Peu courageux dans l’action, comme il l’avait montré quand il était ministre de l’éducation où décisions et réalisations ne sont pas venues confirmer l’excellence des principes énoncés*, Bayrou est aussi « nerveux », et même vite acariâtre, dans la réaction.

Il ne se grandit guère à qualifier de « rigolos » les agissements de Ségolène Royal, avec en ligne de mire sa proposition de 5 postes éligibles sur la liste régionale de Poitou Charente. N’était-ce François Bayrou qui, il y a quelques semaines, prônait la « main tendue aux socialistes »?

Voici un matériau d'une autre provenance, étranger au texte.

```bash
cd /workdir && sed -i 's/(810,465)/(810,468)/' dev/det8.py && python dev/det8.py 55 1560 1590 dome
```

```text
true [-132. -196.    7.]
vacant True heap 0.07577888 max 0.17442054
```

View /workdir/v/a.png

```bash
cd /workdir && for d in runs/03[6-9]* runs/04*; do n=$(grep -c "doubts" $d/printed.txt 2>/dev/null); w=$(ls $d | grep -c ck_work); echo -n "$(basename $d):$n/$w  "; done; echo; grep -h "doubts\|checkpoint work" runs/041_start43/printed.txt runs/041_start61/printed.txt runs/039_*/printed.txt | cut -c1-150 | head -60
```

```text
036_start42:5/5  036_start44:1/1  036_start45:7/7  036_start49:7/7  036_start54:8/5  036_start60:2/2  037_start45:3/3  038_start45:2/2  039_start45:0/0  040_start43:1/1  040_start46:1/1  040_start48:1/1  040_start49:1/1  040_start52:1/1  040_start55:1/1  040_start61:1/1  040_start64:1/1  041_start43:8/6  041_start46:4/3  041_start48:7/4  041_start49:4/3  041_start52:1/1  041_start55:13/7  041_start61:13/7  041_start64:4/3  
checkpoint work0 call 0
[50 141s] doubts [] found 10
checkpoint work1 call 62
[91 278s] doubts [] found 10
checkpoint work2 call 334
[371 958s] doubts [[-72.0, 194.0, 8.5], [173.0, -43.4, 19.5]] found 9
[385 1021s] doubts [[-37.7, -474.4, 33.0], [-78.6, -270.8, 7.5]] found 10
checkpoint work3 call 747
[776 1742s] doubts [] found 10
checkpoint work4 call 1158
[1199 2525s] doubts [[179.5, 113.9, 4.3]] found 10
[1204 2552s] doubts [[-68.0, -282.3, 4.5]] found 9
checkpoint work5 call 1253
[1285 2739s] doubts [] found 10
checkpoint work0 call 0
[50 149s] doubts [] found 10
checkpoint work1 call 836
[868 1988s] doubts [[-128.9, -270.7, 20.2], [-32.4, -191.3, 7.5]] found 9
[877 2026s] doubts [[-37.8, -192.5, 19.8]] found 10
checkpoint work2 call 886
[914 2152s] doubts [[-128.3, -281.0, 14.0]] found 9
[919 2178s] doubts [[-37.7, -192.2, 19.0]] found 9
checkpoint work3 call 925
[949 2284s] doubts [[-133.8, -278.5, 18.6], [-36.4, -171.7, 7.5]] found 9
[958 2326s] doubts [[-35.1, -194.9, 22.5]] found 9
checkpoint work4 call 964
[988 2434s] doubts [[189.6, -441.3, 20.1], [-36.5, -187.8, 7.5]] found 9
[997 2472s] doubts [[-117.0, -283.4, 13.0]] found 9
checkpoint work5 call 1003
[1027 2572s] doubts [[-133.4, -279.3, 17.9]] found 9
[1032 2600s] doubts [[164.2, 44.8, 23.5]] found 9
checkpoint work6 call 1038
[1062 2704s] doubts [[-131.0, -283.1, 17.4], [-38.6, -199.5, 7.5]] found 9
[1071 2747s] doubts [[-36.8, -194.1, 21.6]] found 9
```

Cette expression est d’ailleurs en passe d’être totalement disqualifiée : la « main tendue » des hommes politiques est bien souvent vigoureusement croisée derrière le dos et ne relève que des « paroles verbales ». C’est une fois de plus le cas.

François Bayrou a un message à transmettre aux Français pour le premier tour des Régionales : c’est la raison annoncée de son refus. Espérons que ce message soit fort, facile à identifier et à retenir, pour justifier que sa main n’ait été tendue que pour donner un petit soufflet à qui la prenait concrêtement, non sans risque pour elle auprès des militants socialistes.

La politique rend bête et use les caractères fragiles. Le ton grinçant de Bayrou expliquant son refus trahissait cette nervosité de petit chef qui est si préjudiciable à l’exercice des responsabilités. N’est pas Obama, le maître de la maîtrise de soi, qui veut.